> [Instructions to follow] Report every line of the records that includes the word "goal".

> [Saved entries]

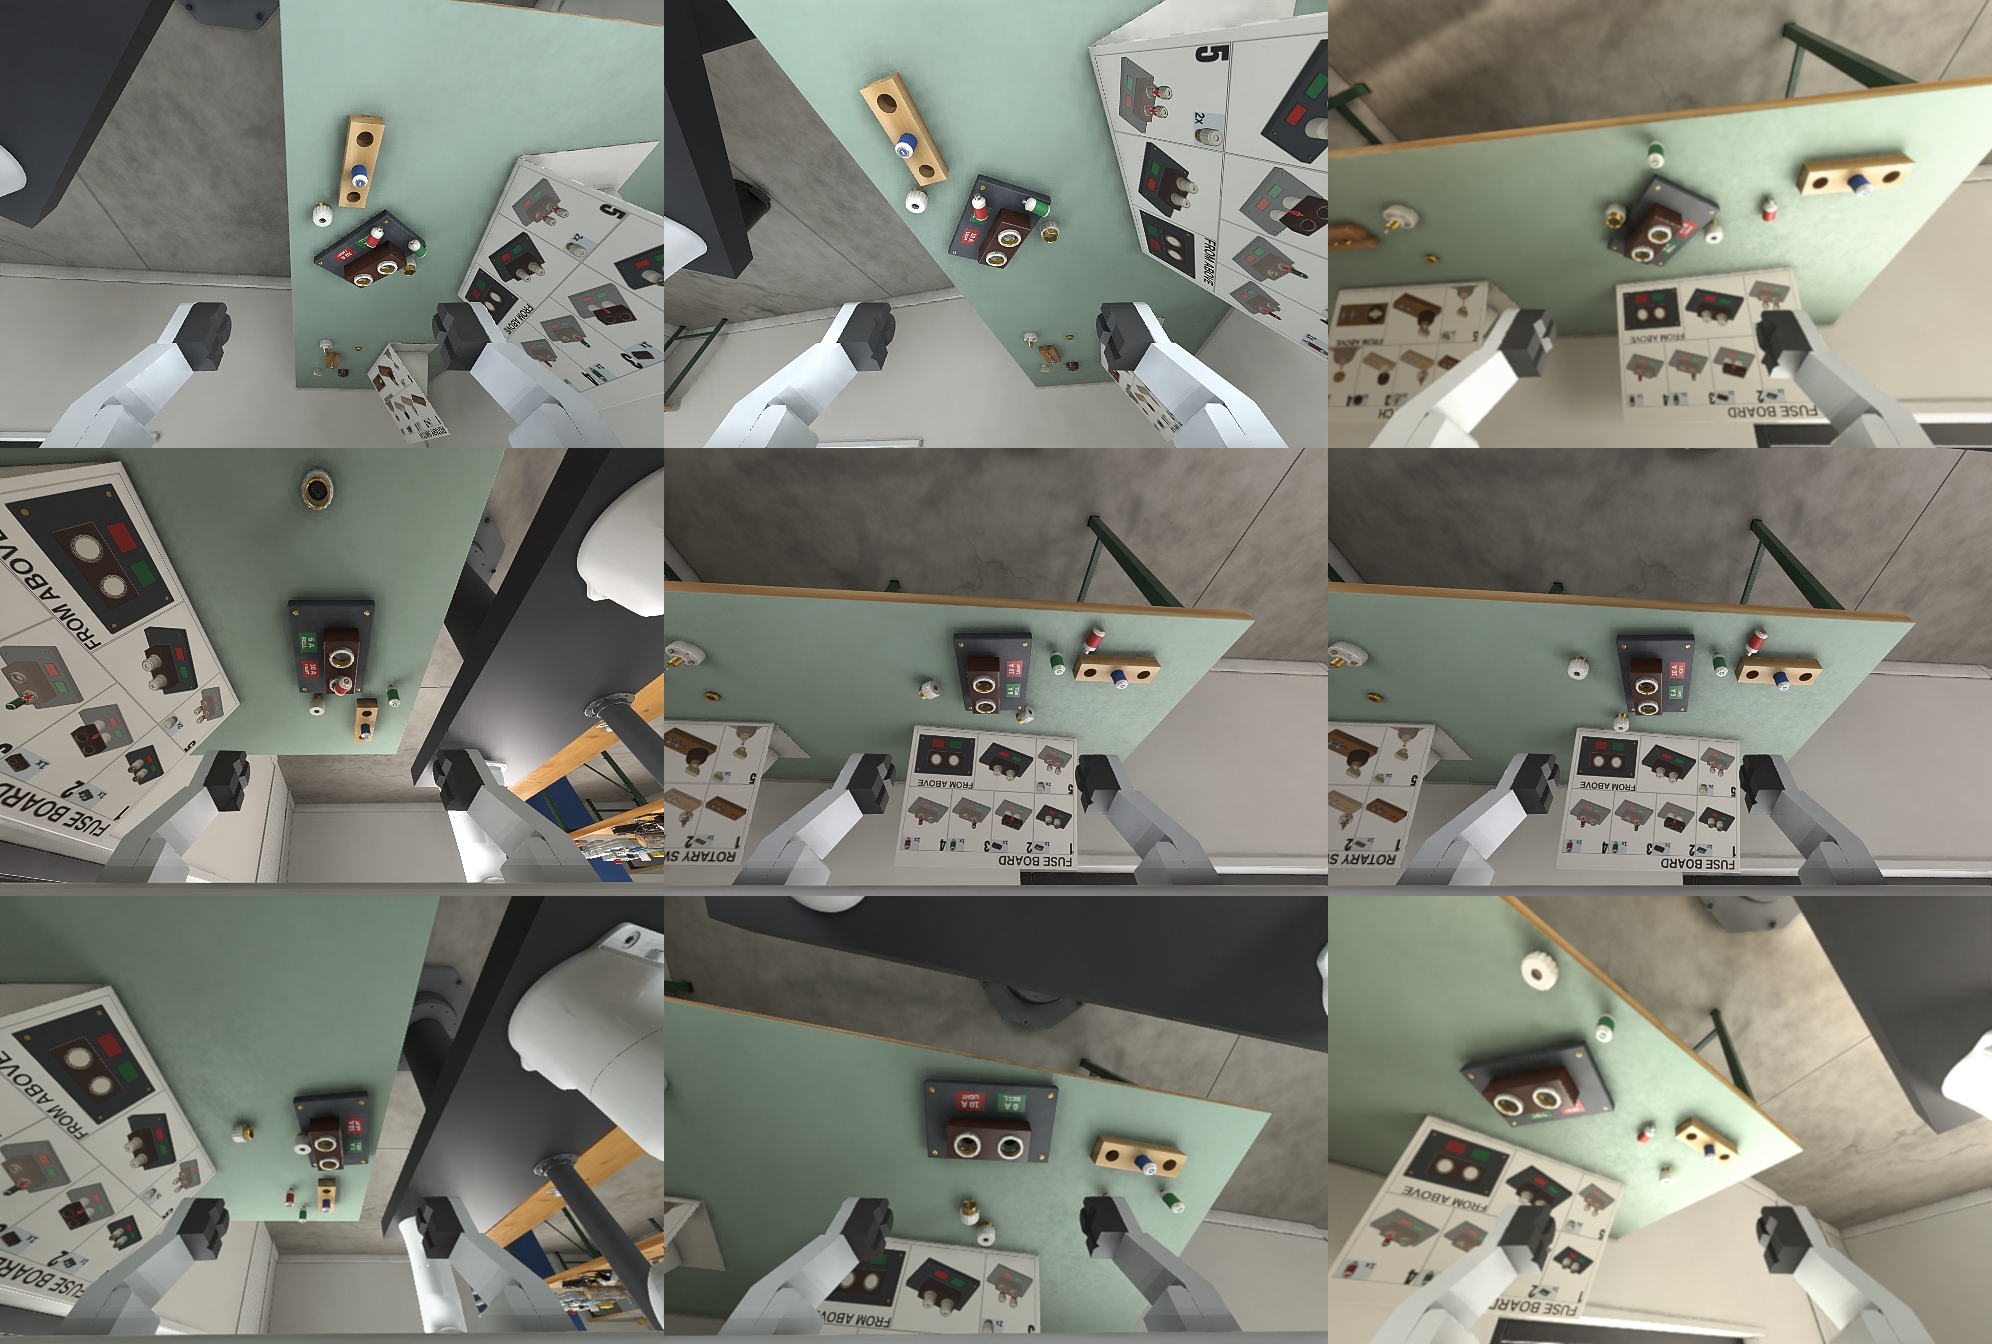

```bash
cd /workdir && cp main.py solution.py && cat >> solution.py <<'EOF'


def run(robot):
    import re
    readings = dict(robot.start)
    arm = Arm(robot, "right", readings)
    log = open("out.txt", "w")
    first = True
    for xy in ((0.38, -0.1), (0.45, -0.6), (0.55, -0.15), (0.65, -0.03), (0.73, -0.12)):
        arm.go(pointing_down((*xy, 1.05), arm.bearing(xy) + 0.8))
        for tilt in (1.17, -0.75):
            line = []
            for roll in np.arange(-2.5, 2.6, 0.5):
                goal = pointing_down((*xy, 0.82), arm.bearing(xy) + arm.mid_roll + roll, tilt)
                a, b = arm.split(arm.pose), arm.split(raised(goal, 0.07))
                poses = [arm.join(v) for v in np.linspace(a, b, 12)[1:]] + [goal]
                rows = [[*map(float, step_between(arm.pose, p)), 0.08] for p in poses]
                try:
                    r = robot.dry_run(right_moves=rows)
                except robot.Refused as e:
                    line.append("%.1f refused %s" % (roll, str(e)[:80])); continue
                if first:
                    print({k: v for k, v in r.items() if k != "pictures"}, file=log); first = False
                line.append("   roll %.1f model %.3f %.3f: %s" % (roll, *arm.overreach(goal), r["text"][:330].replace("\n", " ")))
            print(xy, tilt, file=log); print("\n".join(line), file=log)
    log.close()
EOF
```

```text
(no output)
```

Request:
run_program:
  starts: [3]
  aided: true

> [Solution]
                goal = pointing_down((*xy, 0.82), arm.bearing(xy) + arm.mid_roll + roll, tilt)
                a, b = arm.split(arm.pose), arm.split(raised(goal, 0.07))
                poses = [arm.join(v) for v in np.linspace(a, b, 12)[1:]] + [goal]
                line.append("   roll %.1f model %.3f %.3f: %s" % (roll, *arm.overreach(goal), r["text"][:330].replace("\n", " ")))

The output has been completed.